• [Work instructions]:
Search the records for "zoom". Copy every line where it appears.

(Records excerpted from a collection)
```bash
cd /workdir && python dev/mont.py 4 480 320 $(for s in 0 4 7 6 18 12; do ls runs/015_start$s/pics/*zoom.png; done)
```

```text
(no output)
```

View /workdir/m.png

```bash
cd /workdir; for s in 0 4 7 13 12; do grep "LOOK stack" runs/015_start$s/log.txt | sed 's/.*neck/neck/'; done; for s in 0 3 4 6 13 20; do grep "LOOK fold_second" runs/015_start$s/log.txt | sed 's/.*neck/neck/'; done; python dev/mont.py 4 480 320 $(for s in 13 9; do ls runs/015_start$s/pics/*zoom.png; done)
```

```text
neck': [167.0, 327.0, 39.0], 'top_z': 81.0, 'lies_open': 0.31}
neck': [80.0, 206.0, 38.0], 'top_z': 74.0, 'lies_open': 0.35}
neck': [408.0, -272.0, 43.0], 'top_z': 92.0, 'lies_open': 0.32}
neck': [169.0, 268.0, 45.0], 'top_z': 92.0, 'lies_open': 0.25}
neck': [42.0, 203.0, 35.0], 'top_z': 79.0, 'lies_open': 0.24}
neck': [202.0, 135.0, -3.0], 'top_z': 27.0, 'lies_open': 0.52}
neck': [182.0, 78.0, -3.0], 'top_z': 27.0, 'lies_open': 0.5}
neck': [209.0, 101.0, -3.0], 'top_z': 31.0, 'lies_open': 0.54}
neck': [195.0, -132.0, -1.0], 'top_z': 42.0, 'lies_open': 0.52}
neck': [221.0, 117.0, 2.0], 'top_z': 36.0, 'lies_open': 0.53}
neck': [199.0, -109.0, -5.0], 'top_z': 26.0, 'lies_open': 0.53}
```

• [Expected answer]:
cd /workdir && python dev/mont.py 4 480 320 $(for s in 0 4 7 6 18 12; do ls runs/015_start$s/pics/*zoom.png; done)
cd /workdir; for s in 0 4 7 13 12; do grep "LOOK stack" runs/015_start$s/log.txt | sed 's/.*neck/neck/'; done; for s in 0 3 4 6 13 20; do grep "LOOK fold_second" runs/015_start$s/log.txt | sed 's/.*neck/neck/'; done; python dev/mont.py 4 480 320 $(for s in 13 9; do ls runs/015_start$s/pics/*zoom.png; done)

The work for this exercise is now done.